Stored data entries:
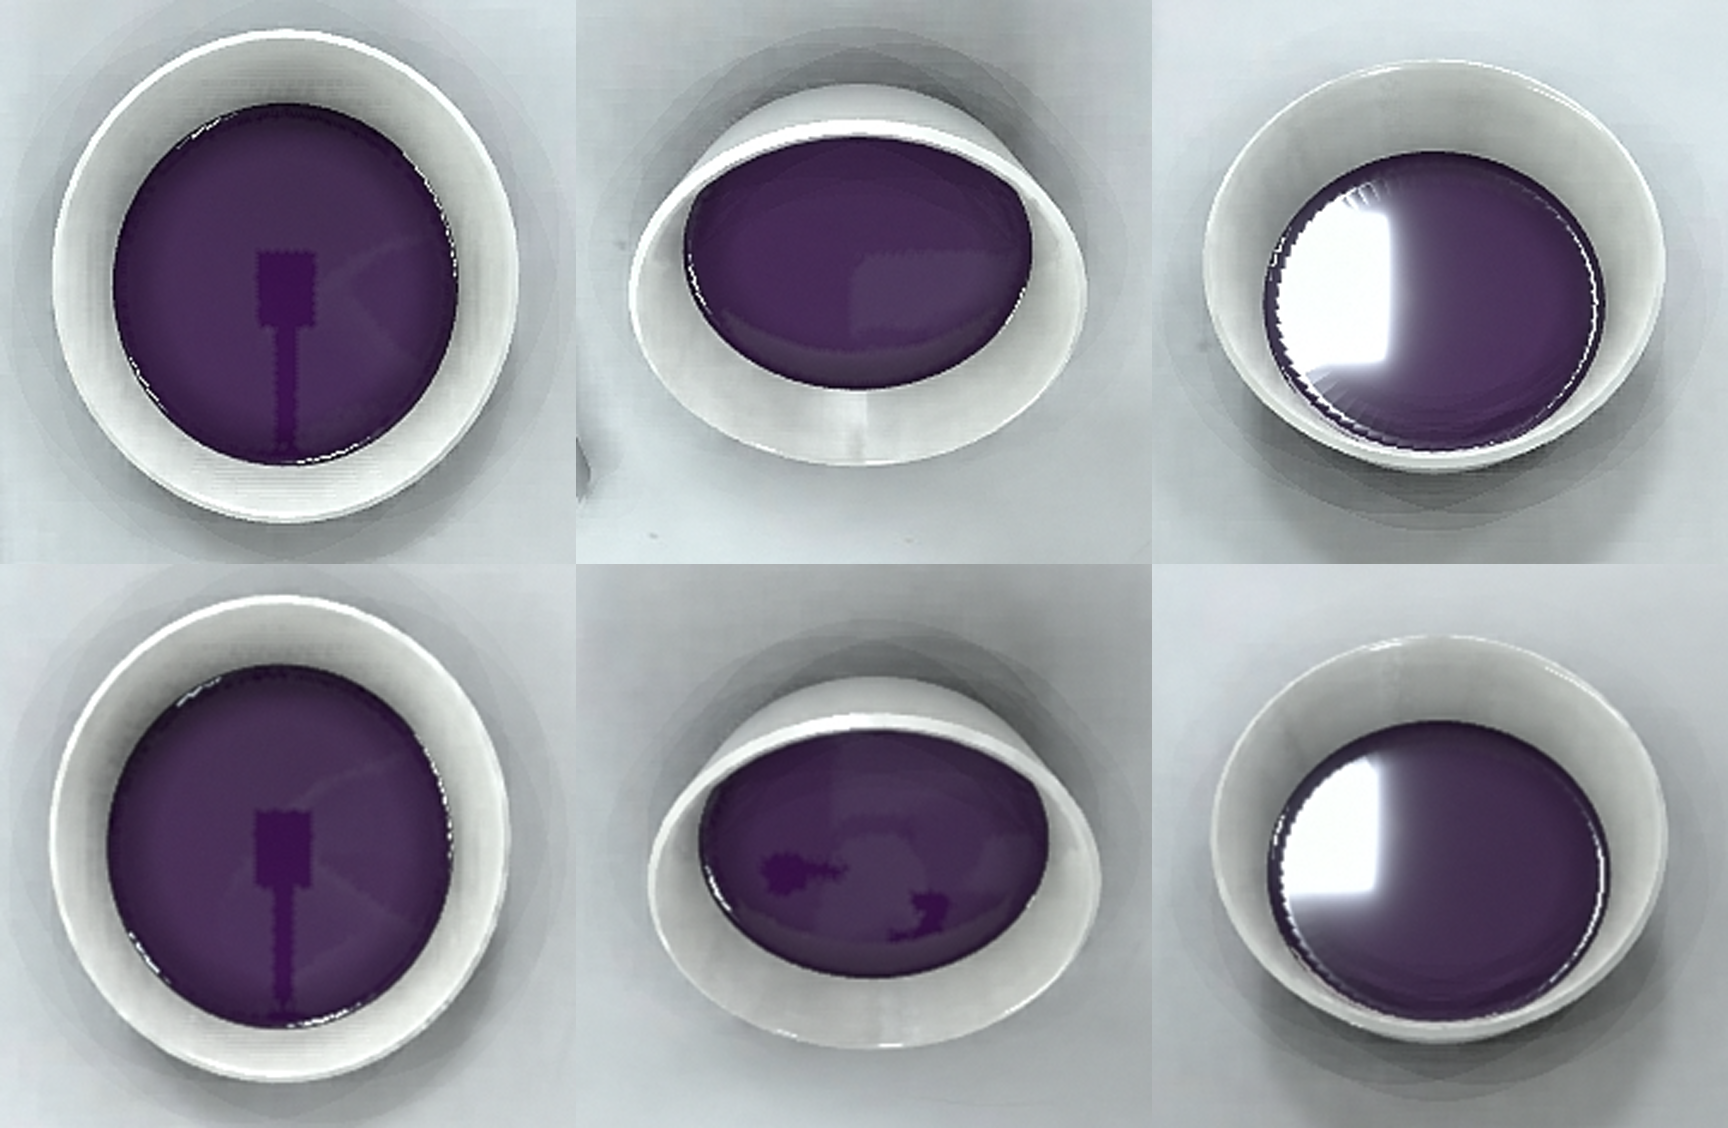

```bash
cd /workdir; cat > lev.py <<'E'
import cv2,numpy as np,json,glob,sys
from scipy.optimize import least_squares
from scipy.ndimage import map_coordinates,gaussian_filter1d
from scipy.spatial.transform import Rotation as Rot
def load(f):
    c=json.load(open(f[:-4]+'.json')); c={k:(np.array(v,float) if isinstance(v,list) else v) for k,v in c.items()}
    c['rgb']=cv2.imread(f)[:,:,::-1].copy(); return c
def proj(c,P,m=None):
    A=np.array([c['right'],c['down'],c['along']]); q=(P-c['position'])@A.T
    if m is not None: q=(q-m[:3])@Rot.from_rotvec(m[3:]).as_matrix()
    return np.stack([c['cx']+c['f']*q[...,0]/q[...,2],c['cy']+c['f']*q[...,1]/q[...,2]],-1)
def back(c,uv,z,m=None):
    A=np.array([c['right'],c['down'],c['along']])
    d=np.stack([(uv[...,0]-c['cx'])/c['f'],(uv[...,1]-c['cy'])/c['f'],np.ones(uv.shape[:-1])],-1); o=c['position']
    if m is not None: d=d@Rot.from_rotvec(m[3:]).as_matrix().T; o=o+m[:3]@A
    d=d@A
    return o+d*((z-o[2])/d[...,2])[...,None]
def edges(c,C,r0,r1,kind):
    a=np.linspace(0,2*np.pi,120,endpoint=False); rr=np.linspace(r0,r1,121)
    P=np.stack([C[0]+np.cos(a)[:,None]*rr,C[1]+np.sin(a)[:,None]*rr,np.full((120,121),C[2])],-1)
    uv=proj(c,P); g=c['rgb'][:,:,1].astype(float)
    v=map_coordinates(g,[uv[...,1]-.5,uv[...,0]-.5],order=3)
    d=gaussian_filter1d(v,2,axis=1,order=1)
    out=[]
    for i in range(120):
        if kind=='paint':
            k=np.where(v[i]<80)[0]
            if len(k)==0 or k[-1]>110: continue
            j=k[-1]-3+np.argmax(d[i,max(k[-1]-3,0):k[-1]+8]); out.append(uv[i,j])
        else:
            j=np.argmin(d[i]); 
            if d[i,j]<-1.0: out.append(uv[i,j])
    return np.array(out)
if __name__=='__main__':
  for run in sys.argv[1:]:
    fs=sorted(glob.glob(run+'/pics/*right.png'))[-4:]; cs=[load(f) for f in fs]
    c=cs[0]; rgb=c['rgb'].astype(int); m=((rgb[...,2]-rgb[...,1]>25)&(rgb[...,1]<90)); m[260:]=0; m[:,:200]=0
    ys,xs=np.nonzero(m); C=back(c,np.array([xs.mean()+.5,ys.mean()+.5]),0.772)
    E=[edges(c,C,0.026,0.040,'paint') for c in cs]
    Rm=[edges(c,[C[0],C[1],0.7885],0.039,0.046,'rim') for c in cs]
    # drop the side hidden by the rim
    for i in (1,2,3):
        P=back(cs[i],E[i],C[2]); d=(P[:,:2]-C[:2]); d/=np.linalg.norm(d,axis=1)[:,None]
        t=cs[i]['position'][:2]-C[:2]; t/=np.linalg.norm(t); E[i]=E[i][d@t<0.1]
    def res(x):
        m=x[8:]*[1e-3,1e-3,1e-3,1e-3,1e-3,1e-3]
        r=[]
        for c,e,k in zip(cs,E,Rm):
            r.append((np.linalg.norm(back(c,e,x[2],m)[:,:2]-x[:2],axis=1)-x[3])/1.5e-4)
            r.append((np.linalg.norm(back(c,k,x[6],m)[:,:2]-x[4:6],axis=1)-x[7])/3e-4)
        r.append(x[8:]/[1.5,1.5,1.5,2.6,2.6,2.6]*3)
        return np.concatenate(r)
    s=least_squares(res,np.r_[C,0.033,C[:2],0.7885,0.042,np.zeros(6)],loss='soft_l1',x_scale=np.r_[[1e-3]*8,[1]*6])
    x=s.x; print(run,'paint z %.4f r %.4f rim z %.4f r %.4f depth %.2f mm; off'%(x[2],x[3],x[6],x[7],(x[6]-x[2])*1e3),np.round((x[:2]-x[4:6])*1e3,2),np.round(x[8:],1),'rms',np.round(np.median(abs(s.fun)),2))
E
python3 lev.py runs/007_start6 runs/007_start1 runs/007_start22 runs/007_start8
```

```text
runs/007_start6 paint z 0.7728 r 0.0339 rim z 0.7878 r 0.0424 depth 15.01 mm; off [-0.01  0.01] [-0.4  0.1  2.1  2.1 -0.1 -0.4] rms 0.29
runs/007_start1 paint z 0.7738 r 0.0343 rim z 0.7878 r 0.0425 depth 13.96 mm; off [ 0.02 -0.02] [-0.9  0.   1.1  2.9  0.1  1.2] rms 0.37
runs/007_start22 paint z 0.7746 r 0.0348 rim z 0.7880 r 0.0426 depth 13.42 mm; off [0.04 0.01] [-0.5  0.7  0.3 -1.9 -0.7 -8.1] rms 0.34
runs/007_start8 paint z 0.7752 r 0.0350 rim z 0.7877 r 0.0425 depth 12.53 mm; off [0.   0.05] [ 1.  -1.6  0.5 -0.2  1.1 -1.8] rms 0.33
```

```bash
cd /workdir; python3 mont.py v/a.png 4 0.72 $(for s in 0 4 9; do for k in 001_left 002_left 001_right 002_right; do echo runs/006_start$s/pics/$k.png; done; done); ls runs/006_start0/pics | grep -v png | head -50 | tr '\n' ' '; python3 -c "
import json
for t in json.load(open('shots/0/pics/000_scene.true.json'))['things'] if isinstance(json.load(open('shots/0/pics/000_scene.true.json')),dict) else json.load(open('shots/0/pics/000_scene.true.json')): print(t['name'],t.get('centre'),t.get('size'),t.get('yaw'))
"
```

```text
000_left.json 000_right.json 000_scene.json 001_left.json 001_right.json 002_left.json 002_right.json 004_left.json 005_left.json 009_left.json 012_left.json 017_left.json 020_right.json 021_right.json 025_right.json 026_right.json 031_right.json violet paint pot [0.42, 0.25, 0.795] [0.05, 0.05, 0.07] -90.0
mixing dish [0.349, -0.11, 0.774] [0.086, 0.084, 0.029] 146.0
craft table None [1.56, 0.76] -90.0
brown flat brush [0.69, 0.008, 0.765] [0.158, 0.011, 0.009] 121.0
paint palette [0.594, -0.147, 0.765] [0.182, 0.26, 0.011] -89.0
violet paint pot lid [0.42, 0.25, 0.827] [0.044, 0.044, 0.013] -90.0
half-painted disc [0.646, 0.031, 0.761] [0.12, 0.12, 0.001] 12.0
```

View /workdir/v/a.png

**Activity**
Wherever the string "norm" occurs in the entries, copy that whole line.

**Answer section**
        P=back(cs[i],E[i],C[2]); d=(P[:,:2]-C[:2]); d/=np.linalg.norm(d,axis=1)[:,None]
        t=cs[i]['position'][:2]-C[:2]; t/=np.linalg.norm(t); E[i]=E[i][d@t<0.1]
            r.append((np.linalg.norm(back(c,e,x[2],m)[:,:2]-x[:2],axis=1)-x[3])/1.5e-4)
            r.append((np.linalg.norm(back(c,k,x[6],m)[:,:2]-x[4:6],axis=1)-x[7])/3e-4)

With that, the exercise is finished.